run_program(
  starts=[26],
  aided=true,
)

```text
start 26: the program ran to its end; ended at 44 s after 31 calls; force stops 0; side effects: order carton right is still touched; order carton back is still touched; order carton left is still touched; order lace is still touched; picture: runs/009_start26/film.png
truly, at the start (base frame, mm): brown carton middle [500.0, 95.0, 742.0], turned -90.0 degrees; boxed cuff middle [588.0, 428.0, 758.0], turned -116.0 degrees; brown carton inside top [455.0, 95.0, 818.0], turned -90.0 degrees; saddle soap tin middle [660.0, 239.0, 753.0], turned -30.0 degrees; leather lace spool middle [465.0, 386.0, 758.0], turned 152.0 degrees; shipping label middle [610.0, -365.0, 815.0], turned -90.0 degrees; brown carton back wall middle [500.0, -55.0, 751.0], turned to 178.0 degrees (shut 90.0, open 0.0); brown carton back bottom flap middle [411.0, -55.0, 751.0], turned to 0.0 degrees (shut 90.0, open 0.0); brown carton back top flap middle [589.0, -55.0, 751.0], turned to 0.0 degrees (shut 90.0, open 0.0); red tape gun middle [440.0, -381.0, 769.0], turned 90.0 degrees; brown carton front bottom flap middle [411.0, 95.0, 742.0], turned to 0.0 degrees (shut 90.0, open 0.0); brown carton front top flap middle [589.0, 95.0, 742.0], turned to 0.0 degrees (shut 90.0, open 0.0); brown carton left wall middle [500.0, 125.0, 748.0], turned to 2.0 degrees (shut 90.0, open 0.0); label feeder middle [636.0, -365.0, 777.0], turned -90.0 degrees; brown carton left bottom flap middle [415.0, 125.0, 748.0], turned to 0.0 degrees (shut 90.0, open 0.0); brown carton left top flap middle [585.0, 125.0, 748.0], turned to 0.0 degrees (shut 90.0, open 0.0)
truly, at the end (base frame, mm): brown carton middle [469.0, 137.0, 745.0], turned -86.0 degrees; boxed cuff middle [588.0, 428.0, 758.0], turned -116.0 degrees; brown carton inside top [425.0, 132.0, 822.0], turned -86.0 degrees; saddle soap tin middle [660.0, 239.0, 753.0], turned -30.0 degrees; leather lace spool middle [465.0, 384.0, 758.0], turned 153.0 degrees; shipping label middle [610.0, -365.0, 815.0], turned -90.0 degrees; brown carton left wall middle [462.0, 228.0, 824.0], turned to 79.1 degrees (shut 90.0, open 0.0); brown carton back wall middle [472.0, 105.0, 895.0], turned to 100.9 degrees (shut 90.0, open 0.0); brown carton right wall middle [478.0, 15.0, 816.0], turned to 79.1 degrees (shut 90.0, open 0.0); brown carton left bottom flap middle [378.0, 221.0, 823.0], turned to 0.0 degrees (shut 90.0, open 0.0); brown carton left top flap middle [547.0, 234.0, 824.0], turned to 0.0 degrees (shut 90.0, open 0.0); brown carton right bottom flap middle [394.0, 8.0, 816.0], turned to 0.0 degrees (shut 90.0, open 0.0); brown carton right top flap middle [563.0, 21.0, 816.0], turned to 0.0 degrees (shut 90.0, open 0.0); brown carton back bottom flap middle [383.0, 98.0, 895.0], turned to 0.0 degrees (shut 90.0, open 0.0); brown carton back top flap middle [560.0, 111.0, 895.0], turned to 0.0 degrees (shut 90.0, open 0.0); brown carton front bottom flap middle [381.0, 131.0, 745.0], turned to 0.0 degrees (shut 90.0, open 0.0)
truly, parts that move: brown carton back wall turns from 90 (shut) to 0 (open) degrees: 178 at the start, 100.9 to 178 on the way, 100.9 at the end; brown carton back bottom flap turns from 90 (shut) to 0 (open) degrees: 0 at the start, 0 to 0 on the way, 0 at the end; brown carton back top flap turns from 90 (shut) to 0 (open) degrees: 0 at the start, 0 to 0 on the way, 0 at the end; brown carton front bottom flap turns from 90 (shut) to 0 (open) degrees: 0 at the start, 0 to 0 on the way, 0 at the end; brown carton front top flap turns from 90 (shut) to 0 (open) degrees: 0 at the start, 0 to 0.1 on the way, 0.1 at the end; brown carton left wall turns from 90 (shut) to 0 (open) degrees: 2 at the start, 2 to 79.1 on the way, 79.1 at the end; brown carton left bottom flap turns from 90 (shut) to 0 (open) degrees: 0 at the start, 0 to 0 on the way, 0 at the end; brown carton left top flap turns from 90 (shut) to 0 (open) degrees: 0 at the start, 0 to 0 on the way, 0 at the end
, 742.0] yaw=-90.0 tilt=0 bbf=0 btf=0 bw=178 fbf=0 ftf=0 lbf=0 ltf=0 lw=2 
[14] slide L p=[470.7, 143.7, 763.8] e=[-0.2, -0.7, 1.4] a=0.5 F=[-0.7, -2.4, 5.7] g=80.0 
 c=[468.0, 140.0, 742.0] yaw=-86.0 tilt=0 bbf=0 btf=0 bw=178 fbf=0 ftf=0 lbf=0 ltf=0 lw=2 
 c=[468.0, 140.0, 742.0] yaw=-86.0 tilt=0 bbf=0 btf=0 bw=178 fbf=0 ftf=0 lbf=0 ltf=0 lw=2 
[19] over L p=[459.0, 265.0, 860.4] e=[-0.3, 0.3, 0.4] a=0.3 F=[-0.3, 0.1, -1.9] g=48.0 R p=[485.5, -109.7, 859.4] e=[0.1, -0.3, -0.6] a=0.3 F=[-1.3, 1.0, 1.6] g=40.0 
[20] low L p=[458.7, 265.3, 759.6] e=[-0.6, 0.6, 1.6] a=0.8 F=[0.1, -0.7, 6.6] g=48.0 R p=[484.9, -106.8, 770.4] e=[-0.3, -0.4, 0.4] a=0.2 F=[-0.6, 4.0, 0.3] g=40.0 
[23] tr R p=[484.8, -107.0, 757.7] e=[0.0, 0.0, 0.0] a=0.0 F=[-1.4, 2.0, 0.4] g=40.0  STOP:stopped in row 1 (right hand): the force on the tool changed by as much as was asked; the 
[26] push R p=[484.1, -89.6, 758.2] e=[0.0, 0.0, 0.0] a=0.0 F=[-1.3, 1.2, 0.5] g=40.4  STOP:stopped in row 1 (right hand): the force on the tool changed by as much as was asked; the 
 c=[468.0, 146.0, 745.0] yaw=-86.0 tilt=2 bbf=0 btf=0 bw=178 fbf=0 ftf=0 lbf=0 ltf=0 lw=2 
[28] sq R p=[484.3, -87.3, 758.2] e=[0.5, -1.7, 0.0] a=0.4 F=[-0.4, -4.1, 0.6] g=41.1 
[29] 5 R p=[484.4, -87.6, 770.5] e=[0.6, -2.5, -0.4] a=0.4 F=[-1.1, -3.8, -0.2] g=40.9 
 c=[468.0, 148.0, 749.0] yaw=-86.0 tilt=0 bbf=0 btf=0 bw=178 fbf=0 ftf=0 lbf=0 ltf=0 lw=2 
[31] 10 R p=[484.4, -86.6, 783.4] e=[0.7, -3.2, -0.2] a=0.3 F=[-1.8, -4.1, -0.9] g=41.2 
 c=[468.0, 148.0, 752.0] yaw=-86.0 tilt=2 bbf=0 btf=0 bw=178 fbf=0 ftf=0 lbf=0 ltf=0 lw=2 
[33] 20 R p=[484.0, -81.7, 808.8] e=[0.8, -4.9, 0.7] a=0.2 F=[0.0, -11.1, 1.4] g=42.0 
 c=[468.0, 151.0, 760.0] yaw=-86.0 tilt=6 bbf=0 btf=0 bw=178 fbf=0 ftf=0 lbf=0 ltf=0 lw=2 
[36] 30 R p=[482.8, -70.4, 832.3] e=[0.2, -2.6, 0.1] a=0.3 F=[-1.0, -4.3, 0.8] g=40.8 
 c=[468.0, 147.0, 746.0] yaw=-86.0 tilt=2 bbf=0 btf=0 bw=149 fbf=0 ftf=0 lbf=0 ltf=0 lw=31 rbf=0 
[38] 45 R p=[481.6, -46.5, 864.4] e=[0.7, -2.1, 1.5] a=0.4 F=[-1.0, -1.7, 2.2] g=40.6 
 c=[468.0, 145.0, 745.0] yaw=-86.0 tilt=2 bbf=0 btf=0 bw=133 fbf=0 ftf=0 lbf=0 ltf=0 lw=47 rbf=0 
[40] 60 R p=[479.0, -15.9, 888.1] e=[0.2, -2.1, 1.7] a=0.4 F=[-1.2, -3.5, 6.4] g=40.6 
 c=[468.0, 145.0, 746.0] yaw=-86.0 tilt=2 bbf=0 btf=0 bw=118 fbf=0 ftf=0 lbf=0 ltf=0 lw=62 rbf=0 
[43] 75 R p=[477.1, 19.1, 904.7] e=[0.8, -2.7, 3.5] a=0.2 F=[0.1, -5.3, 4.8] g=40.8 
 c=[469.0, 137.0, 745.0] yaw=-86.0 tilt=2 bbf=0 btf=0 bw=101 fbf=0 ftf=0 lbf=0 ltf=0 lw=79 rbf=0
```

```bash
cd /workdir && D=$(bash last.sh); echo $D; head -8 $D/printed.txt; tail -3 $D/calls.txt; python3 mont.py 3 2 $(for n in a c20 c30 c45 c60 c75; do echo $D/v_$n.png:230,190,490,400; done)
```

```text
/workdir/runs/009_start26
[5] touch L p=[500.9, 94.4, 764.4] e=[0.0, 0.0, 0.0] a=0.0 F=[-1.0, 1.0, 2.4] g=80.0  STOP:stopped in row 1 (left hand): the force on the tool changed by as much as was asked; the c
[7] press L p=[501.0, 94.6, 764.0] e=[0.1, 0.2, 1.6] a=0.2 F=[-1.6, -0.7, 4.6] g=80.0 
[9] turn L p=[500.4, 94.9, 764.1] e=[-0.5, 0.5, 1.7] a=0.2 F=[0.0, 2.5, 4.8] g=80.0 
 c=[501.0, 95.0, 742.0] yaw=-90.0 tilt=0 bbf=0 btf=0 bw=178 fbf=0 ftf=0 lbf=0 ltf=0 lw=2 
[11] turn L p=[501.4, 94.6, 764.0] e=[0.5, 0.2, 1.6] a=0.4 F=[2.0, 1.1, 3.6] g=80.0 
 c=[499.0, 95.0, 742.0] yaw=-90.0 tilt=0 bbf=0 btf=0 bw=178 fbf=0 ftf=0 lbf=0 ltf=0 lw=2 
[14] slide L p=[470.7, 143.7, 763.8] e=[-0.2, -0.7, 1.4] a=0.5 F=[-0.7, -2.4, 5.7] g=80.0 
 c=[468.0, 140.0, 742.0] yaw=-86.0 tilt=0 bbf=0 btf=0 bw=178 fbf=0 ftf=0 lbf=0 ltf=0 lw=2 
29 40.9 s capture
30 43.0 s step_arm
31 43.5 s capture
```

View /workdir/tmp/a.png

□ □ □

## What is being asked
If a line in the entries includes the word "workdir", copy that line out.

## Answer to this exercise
cd /workdir && D=$(bash last.sh); echo $D; head -8 $D/printed.txt; tail -3 $D/calls.txt; python3 mont.py 3 2 $(for n in a c20 c30 c45 c60 c75; do echo $D/v_$n.png:230,190,490,400; done)
/workdir/runs/009_start26
View /workdir/tmp/a.png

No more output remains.